Washington, D.C. – The 116th Congress has been slow to implement structural changes that would result in a more open legislative process, according to the Bipartisan Policy Center’s latest Healthy Congress Index (HCI) data, released today. These findings come despite increased openness and robust debate being a key talking point within the new Democratic House majority.
The HCI, first developed in 2015, is a quarterly report that systematically evaluates Congress’s ability to legislate and govern based on key metrics looking at how open the Senate is to debate and amendments, how effectively Congress deliberates and resolves legislative differences between houses, and the number of working days Congress spends in Washington.
The report compares data from current and previous Congresses so that meaningful conclusions can be made about how to best improve the overall functionality of our legislative procedures. This dataset covers the period from the start of the 116th Congress through the end of March 2019.
BPC’s analysis finds that members of the House were unable to offer amendments on most of the bills that came to the floor. Concurrently, 61 percent of the rules were closed and none were open—a practice that has become more typical in recent Congresses.
The Senate also saw an increase in the number cloture votes on legislation when compared to the previous Congress, and a more restrictive amendment process effectively stifling constructive bipartisan debate.
Only 17 amendments have been considered thus far in the Senate, which is a steep decline from the mark in previous congresses. The data also showed an increase in filibuster attempts, resulting in 19 cloture votes—on seven of which cloture was invoked, and on 12 of which where it was not.
“The new congressional leadership promised to make Congress more deliberative and responsive to rank-and-file members, but they continue to hold a tight rein,” said Michael Thorning, associate director of BPC’s Congress Project. “Members of the House and Senate are eager to debate and amend bills, but the opportunities have not been there. An open dialogue, where both parties get to voice their opinions and concerns, is crucial to ensuring our democracy is working fairly and effectively.”

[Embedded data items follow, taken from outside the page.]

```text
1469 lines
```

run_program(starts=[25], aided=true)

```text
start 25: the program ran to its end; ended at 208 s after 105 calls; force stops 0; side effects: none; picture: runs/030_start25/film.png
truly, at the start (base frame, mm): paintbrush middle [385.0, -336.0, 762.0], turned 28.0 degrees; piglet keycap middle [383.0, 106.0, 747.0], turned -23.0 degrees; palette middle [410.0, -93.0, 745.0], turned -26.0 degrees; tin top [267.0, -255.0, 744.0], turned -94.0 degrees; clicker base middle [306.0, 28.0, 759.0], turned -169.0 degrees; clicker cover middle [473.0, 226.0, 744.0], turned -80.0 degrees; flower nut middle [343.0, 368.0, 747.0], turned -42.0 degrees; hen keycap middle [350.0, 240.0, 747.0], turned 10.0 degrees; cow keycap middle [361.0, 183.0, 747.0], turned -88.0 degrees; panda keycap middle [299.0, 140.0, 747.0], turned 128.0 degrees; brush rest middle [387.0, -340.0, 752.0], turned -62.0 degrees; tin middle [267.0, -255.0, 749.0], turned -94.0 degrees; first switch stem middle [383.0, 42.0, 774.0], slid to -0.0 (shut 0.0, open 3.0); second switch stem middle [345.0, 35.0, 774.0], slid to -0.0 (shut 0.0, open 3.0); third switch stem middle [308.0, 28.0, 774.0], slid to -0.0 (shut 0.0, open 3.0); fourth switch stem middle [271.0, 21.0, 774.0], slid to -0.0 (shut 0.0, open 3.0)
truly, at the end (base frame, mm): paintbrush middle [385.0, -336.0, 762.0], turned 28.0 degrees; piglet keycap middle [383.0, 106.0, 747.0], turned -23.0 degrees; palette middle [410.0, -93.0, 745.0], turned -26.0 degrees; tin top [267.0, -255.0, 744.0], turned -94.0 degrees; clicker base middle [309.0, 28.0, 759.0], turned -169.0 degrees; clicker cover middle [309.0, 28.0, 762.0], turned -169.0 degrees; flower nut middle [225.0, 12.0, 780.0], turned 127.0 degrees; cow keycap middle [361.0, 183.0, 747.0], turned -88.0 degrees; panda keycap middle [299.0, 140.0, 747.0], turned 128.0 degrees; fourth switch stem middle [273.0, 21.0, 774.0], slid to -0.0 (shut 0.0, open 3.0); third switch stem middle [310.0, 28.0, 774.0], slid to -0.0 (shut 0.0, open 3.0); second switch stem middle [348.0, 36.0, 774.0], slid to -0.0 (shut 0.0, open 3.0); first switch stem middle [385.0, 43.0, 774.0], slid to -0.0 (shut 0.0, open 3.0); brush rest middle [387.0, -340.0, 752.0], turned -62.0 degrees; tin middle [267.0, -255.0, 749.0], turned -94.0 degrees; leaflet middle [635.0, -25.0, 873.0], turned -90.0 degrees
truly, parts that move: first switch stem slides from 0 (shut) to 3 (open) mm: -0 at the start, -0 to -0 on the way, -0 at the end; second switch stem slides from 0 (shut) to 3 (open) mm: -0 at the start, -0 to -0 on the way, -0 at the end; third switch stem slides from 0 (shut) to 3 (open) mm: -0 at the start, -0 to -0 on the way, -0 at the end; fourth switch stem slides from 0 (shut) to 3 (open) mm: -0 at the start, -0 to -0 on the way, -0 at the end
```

Despite this slower start to legislative transparency, both the House and Senate met BPC’s standard of the number of legislative working days spent in Washington. BPC recommends that members of Congress should remain in Washington conducting a five-day workweek for three consecutive weeks, followed by a week in their home districts or states. The House worked 40 days in Washington during the first quarter, just shy of the five-day workweek standard, which is similar to the 41 days spent in Washington by the 115th Congress.
The current Senate worked 44 days, essentially meeting the BPC standard. This was also true of the Senate during the first quarter of the last two congresses, when it clocked 43 and 44 days in Washington respectively.